We receive a pointer to int and then type cast it to unsigned char*. But if we try to print element in that array using cout it does not print anything. why? I do not understand. I am new to c++.
EDIT Sample Code Below
int Stash::add(void* element)
{
if(next >= quantity)
// Enough space left?
inflate(increment);
// Copy element into storage, starting at next empty space:
int startBytes = next * size;
unsigned char* e = (unsigned char*)element;
for(int i = 0; i < size; i++)
storage[startBytes + i] = e[i];
next++;
return(next - 1); // Index number
}
You are actually looking for pointer arithmetic:
unsigned char* bytes = (unsigned char*)ptr;
for(int i = 0; i < size; i++)
// work with bytes[i]
In this example, bytes[i] is equal to *(bytes + i) and it is used to access the memory on the address: bytes + (i* sizeof(*bytes)).
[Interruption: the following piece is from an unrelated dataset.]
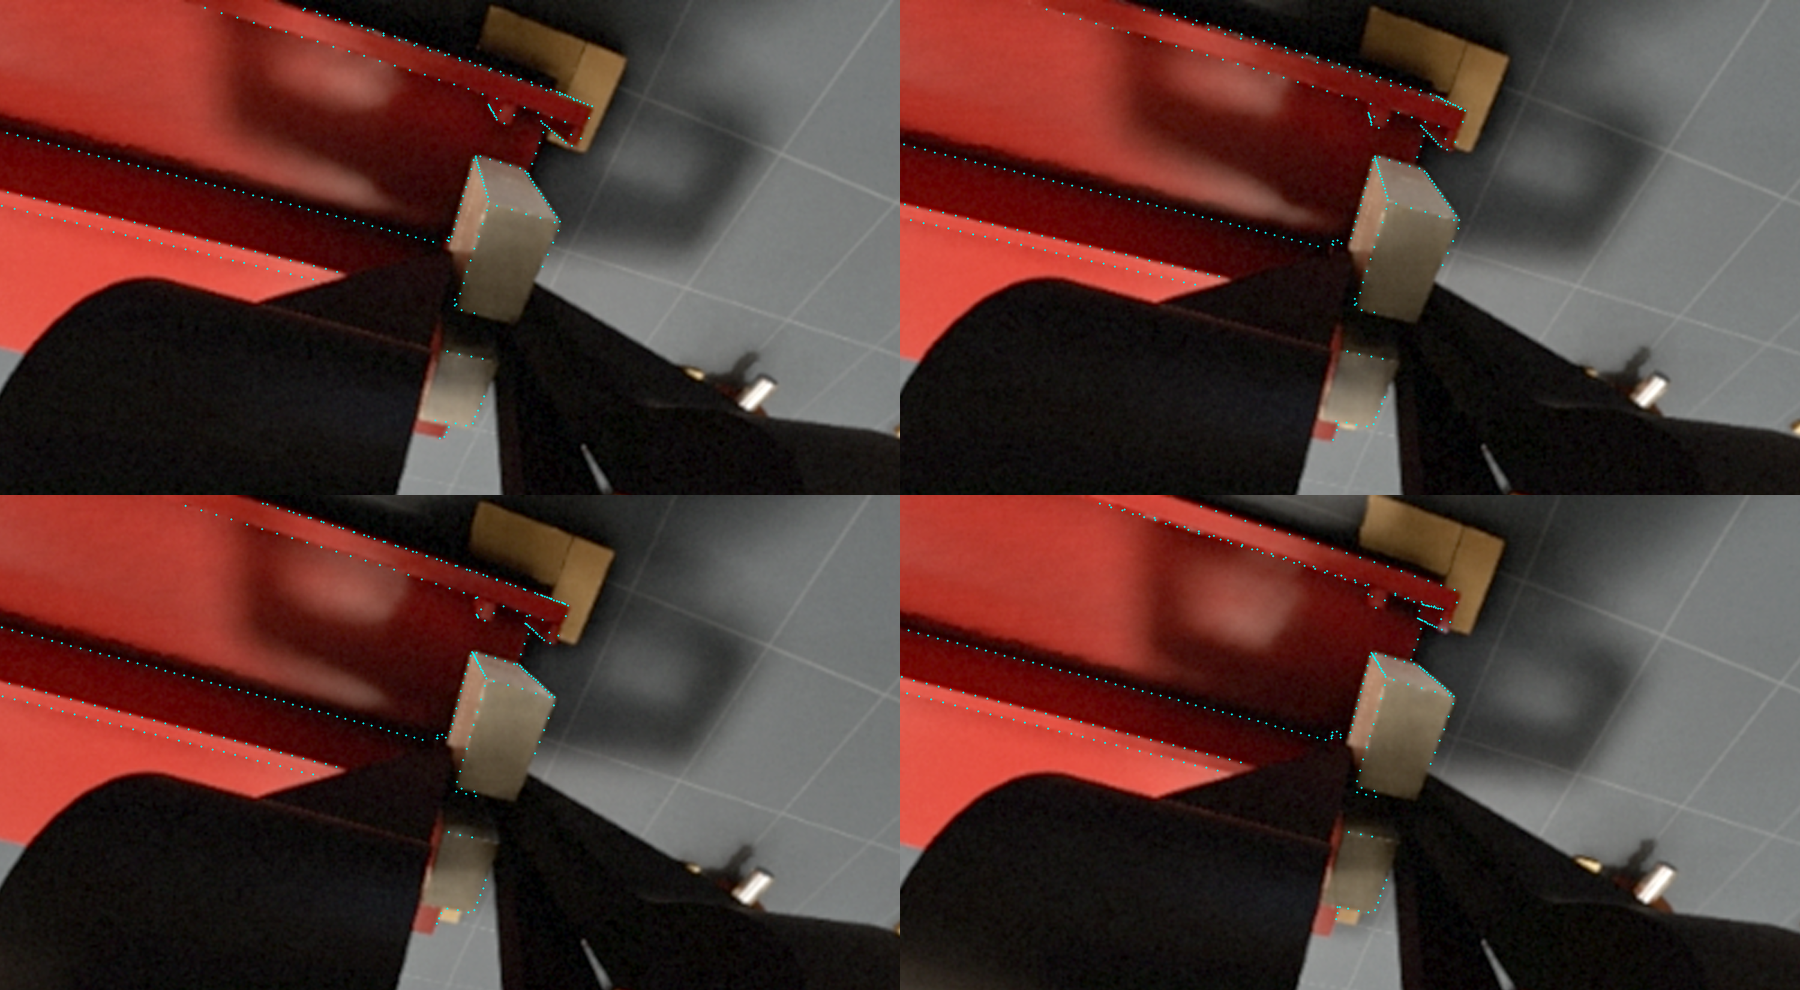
In other words: If you have int* intPtr and you try to access intPtr[1], you are actually accessing the integer stored at bytes: 4 to 7:
0 1 2 3
4 5 6 7 <--
The size of type your pointer points to affects where it points after it is incremented / decremented. So if you want to iterate your data byte by byte, you need to have a pointer to type of size 1 byte (that's why unsigned char*).
unsigned char is usually used for holding binary data where 0 is valid value and still part of your data. While working with "naked" unsigned char* you'll probably have to hold the length of your buffer.
char is usually used for holding characters representing string and 0 is equal to '\0' (terminating character). If your buffer of characters is always terminated with '\0', you don't need to know it's length because terminating character exactly specifies the end of your data.
Note that in both of these cases it's better to use some object that hides the internal representation of your data and will take care of memory management for you (see RAII idiom). So it's much better idea to use either std::vector<unsigned char> (for binary data) or std::string (for string).
In C, unsigned char is the only type guaranteed to have no trapping values, and which guarantees copying will result in an exact bitwise image. (C++ extends this guarantee to char as well.) For this reason, it is traditionally used for "raw memory" (e.g. the semantics of memcpy are defined in terms of unsigned char).
In addition, unsigned integral types in general are used when bitwise operations (&, |, >> etc.) are going to be used. unsigned char is the smallest unsigned integral type, and may be used when manipulating arrays of small values on which bitwise operations are used. Occasionally, it's also used because one needs the modulo behavior in case of overflow, although this is more frequent with larger types (e.g. when calculating a hash value). Both of these reasons apply to unsigned types in general; unsigned char will normally only be used for them when there is a need to reduce memory use.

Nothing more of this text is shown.